Авангард не чуждается насилия; он не уговаривает, не пропагандирует, не просвещает, это — само действие и оно как правило намеренно опровергает нормативность, корректность и толерантность доминирующей системы культуры. Именно поэтому искусство авангардистов до 1918 года и после обозначают два различных состояния культуры, однако это вовсе не означает, что всё искусство после революции утрачивает авангардистское содержание и пассионарность. Оно ведёт себя, как власть, представляет себя властью, играет во власть и, может быть, даже играет с властью, но властью не является. Складывается впечатление, что искусство авангарда в любой редакции в России всегда остаётся акратическим, то есть, вневластным языком, и размышляя об авангарде необходимо чувствовать грань, на которой язык искусства из маргинального и акратического переходит в состояние, когда он претендует на то, чтобы быть языком оформления государства и власти, когда он начинает вести себя, как закон, хотя ещё вчера упивался тем, что он — преступление.
Ещё один интереснейший вопрос — имеем ли мы основания говорить об авангарде в Европе и если да, то что такое европейский авангард и авангардизм и в чём отличие между русской и европейской версиями авангарда?

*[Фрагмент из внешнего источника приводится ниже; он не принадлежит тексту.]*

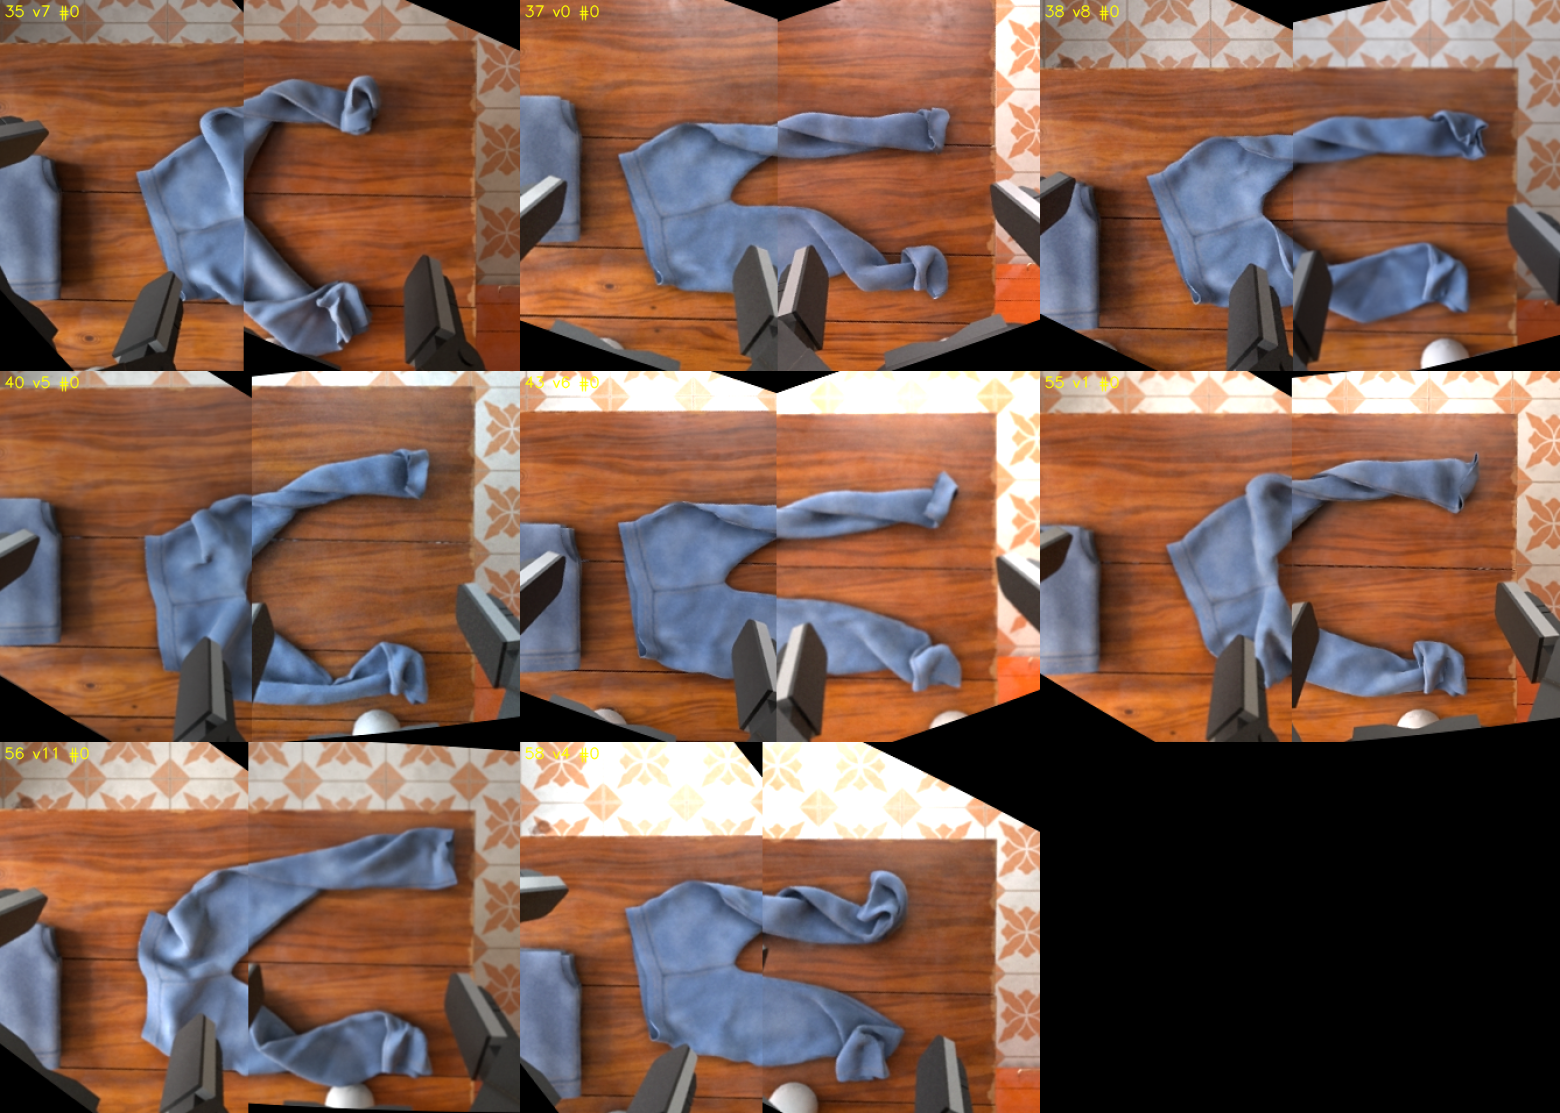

Можем ли мы мы предположить, что авангардизм в искусстве западной Европы связан с осознанием предельных (пограничных) состояний живописи как языка европейской культуры (Василий Кандинский) и постепенным уходом искусства из пространства языка ж и в о п и с и (Марсель Дюшан)? Можем ли мы связывать с авангардом какие бы то ни было радикальные события в языке искусства, пока они не становятся проектом таких же радикальных перемен в социальной системе организации человеческой жизни? Можем ли мы не осознавать того, что какими бы провокационными и эпатирующими ни были открытия французских художников после импрессионизма, они касались эстетической нормативности, пределов открытости и готовности современников к формам высказываний художников, но не оспаривали границ и пределов своего социального бытования? Они безусловно были связаны с ощущением и пониманием ценности действительной свободы художественного высказывания, внутренним требованием свободы языка современного искусства как правды и права, правды времени и своего личного права, но это ожидание не было связано с изменением социально-культурного бытования и функционирования искусства; в некоторой степени эти открытия связаны с последовательной демократизацией культуры, но это намерение очень далеко от революционизирующей тенденции русского авангарда 1910-х годов.